SHAKESPEARE lovers will be seeing double at Ludlow's extended arts festival this year. With two plays on the programme, many actors will be seen in a second role.

Philip Madoc returns to the Ludlow Festival as Shylock in Shakespeare's Merchant of Venice.

Highlights

Madoc's warm-hearted portrayal of Sir John Falstaff was one of the highlights of last year's production of Merry Wives of Windsor.

His CV includes a wealth of theatrical, TV, film and radio work. This time, in the role of the Jewish money lender, he is tackling one of the most difficult parts ever written.

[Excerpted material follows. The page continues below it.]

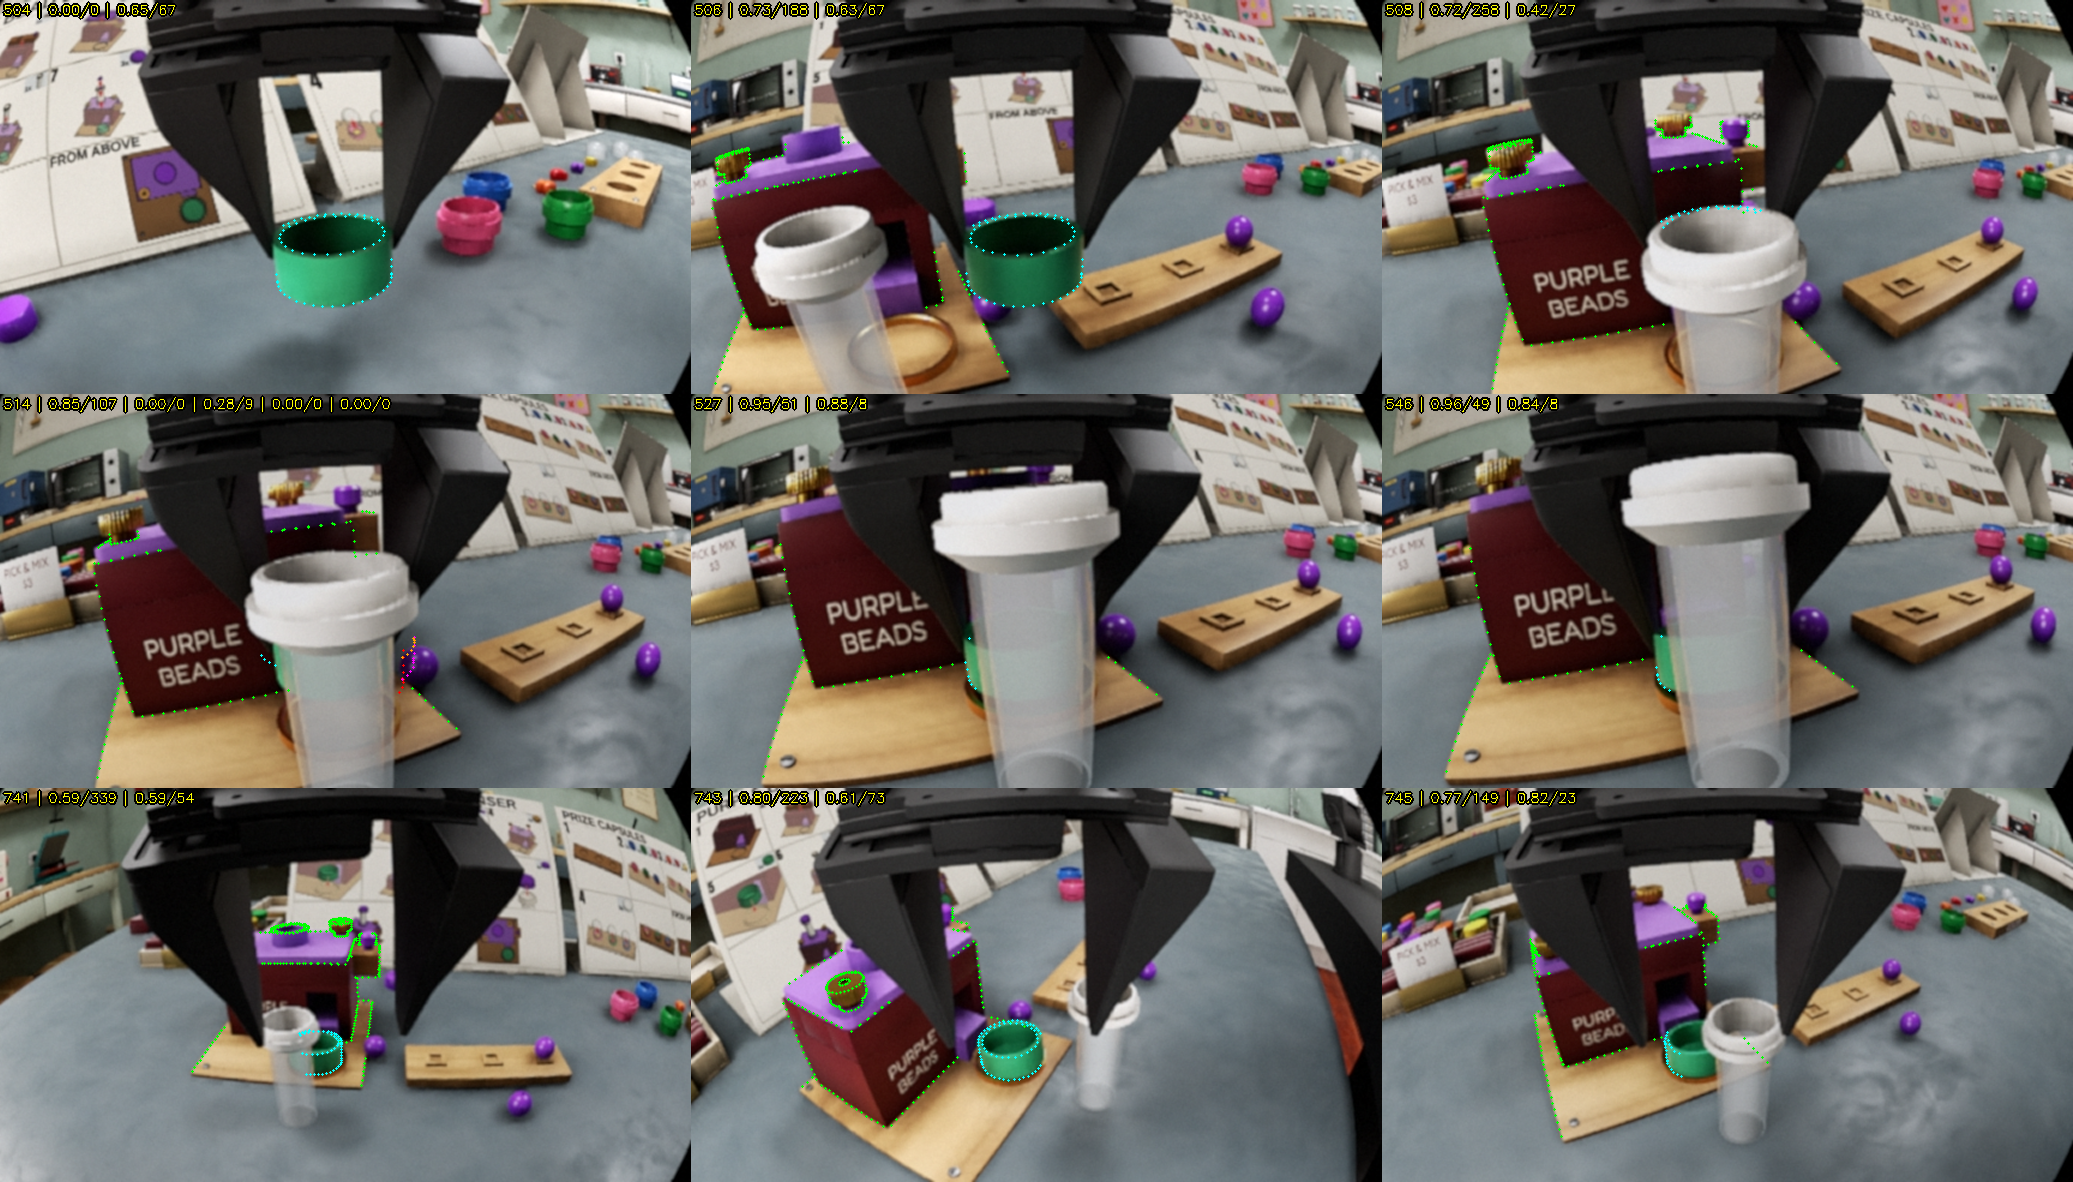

To add to the challenge, this year's Festival is spread over three weeks and takes in two plays. Madoc is also appearing in The Winter's Tale as the Old Shepherd, a role that is crucial in the unravelling of a complex plot.

A native of South Wales, Madoc is a leading member of a company that will give a Welsh lilt to this year's Shakespeare.

Bill Bellamy, a founder member of the National Youth Theatre of Wales, has a memorable encounter as Antigonus in The Winter's Tale when he exits the stage 'pursued by a bear'.

He has a more stately part in The Merchant of Venice as the Duke of Venice.

One of Theatr Clwyd's most promising actresses Siwan Morris won impressive reviews in the West End last year when she played opposite David Warner.

In Ludlow, she is cast as Shylock's runaway daughter Jessica.

She also plays Perdita, who is brought up by Philip Madoc's Old Shepherd after being abandoned by her father, the King of Sicily.

Literature

Heledd Baskerville recently worked with this year's director Michael Bogdanov on a BBC programme about Shakespeare in Wales.

She teams up with him again in The Merchant of Venice as Portia, whose speech about mercy contains some of the best known lines in all literature.

Her other role is as the shepherdess Mopsa in The Winter's Tale.